BMW 220d: 2-Series Gran Coupe breaks tradition instead of the bank

1,995CC 190BHP 400NM

The internet is a good thing. (?) This perfectly sums up if it is. The sentence itself means it is and the question mark is like that asterisk on special offer advertisements. The question mark also helps justify a recent phenomenon regarding a new car. BMW 220d or the 2-series Gran Coupe was just introduced and the all too easy verdict is already there. It goes something like this: ‘A front-wheel-drive BMW is no BMW’. Drive it once and you’ll disagree… with force! 

First, BMW is all about premium products be it cars or motorcycles and they have a plethora of those. From the ultra-luxurious 8-series to the crazy M4 and from the K1600GTL to the new M1000RR. 

But times are changing and reaching more people matters too. The combined purchasing power of the upper-middle-class matters just as much as the ultra-rich, if not more. That’s why we witnessed the G310 twins are there and that’s why the 220d is there.

BMW is also being very humble about the 2-series Gran Coupe. They refer to it as kind of an entry-level BMW. An easy gateway to the world of ‘Efficient Dynamics’ and ‘Sheer Driving Pleasure’. A means to introduce people to the brand that has been known for legends like the BMW 507 Roadster and then legend killers like the BMW M3 E46 CSL. 

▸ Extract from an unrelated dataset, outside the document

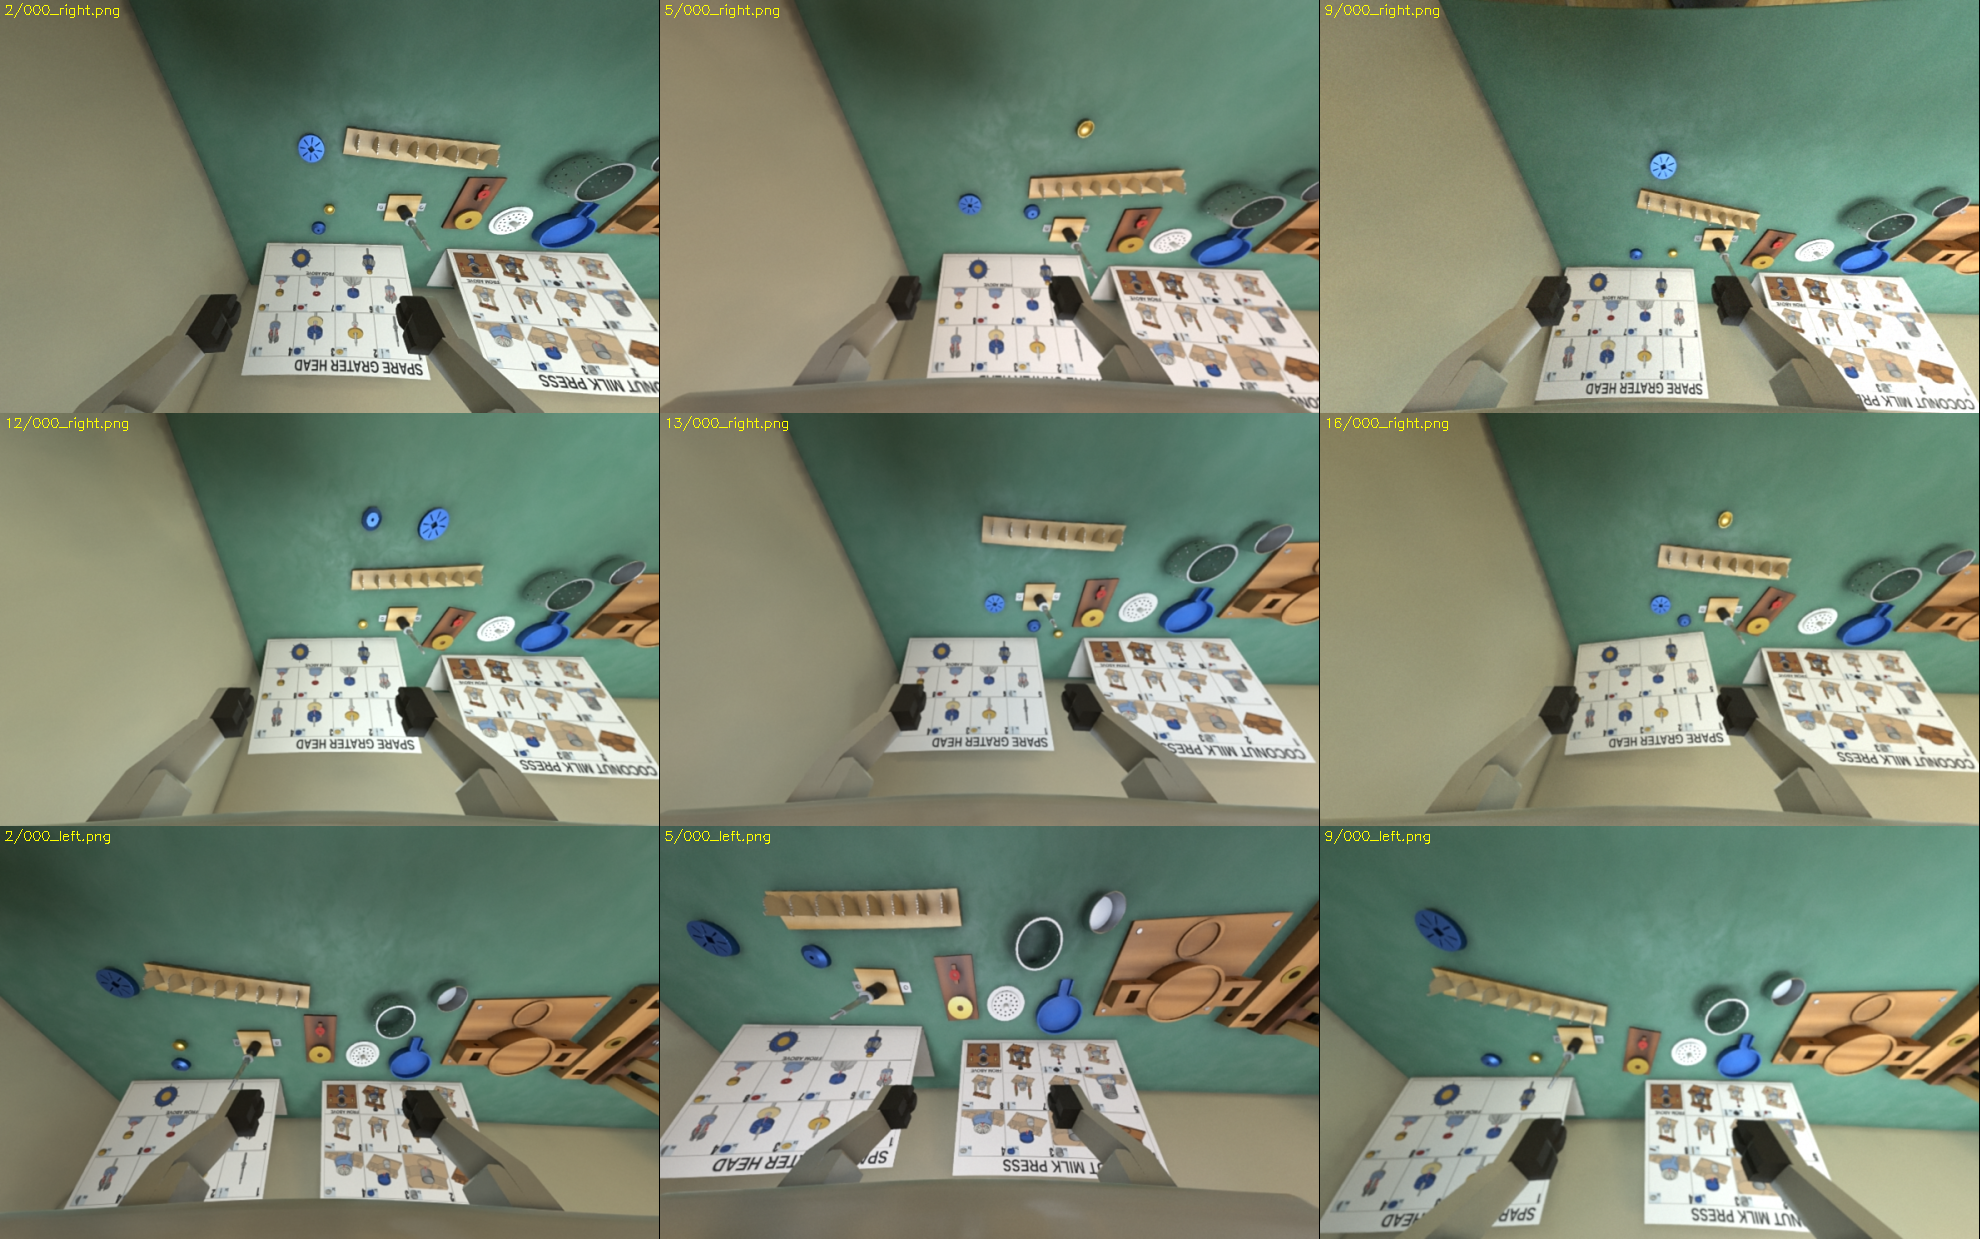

All the hue-and-cry in regards to the 2-Series Gran Coupe mostly boils down to a few key changes. Changes that veer away from tradition and the problem with tradition is that if you stick to it too hard and don’t adapt, it’s a prison. 

Anyway, in case of the BMW 220d, it is all about the engine. Tradition says longitudinal engine with rear-wheel drive, 220d goes with a transverse engine with front-wheel-drive. Voila… you have a ‘coup’ on your hands… a Gran ‘Coup’. 

What BMW has done with the 220d is not only good for the beautiful wordplay just demonstrated. It is very practical too. It saves weight. It saves space. And it stirs emotions, albeit mixed. And all of that shows when you look at the 2-series Gran Coupe. 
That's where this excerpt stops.